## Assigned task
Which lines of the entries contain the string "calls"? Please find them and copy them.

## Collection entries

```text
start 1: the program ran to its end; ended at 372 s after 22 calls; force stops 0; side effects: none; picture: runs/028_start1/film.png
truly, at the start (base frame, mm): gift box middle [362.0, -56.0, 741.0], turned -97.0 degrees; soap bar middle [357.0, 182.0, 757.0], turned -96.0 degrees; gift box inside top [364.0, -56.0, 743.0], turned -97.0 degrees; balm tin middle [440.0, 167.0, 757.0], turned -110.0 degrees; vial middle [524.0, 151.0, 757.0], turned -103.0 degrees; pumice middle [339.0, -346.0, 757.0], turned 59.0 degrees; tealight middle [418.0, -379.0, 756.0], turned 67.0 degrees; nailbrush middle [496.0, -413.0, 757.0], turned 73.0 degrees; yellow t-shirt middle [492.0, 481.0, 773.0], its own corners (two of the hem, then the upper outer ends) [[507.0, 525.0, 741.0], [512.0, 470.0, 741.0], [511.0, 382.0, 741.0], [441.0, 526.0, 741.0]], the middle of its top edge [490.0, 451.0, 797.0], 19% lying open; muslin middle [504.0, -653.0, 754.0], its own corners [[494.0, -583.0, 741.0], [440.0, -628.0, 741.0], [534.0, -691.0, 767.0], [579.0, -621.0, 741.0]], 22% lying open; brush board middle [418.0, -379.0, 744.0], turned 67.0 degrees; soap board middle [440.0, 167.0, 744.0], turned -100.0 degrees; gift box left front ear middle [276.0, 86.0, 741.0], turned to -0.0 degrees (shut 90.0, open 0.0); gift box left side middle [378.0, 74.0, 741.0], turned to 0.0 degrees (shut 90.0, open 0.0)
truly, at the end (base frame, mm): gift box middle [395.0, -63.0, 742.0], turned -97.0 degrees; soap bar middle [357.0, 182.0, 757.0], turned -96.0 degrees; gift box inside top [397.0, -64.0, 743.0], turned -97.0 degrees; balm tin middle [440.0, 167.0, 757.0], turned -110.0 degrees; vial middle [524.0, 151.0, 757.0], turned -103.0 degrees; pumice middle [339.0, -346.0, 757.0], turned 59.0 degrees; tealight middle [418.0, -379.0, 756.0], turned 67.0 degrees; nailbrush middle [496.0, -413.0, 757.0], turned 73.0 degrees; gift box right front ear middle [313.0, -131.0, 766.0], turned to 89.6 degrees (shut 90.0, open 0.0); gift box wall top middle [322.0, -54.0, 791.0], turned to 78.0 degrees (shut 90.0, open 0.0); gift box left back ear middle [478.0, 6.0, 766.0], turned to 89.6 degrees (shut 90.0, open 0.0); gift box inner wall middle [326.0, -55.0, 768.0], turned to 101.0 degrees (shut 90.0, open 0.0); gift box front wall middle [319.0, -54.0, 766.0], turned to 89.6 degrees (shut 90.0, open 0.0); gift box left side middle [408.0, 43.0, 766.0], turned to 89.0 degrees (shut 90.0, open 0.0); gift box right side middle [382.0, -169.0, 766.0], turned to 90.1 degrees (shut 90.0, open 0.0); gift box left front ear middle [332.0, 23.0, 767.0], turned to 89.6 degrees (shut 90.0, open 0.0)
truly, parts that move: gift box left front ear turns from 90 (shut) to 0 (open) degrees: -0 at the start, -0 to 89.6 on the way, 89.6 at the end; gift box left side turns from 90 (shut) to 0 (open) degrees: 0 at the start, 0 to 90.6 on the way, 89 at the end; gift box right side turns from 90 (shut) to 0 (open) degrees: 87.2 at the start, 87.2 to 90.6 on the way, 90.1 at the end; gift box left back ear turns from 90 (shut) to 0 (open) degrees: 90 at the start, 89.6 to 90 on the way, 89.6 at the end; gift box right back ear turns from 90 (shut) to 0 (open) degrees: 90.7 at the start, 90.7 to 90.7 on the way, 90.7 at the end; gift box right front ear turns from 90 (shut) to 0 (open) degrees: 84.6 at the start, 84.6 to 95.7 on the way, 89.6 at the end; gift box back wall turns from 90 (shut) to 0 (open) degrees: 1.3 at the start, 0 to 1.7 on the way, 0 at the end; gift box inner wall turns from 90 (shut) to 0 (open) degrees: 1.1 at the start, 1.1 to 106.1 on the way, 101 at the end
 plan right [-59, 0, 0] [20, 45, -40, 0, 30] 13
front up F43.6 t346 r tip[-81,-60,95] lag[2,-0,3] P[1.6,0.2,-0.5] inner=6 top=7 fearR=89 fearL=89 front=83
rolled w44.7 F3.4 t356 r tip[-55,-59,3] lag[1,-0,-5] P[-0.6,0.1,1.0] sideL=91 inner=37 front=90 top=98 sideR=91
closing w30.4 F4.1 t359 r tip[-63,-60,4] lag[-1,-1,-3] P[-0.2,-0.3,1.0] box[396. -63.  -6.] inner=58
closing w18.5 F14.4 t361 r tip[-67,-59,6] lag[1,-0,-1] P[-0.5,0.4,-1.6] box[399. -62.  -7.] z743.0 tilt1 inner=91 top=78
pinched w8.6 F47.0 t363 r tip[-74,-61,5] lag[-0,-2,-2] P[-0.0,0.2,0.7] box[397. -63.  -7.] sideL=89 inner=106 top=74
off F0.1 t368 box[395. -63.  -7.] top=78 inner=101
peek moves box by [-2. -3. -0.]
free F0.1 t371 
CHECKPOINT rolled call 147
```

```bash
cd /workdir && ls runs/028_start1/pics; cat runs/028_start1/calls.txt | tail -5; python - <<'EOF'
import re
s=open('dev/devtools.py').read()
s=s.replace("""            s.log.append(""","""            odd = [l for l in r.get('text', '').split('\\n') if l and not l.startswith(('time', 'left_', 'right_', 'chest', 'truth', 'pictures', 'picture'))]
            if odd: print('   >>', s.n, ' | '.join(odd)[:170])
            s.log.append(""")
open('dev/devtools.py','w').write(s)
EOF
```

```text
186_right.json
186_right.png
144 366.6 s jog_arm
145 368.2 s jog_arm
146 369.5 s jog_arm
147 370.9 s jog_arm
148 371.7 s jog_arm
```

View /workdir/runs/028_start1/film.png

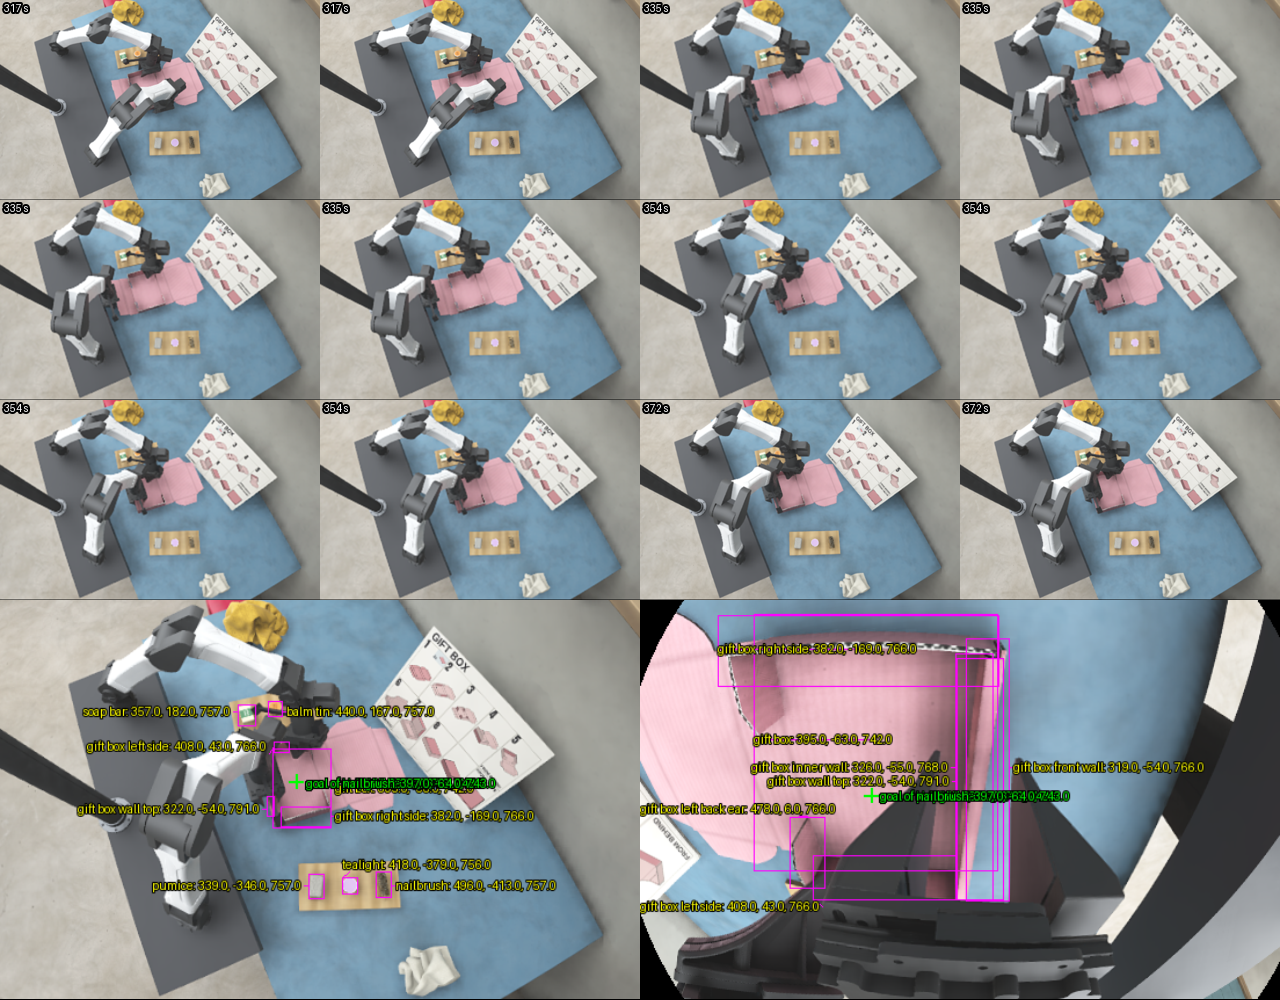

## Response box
start 1: the program ran to its end; ended at 372 s after 22 calls; force stops 0; side effects: none; picture: runs/028_start1/film.png
cd /workdir && ls runs/028_start1/pics; cat runs/028_start1/calls.txt | tail -5; python - <<'EOF'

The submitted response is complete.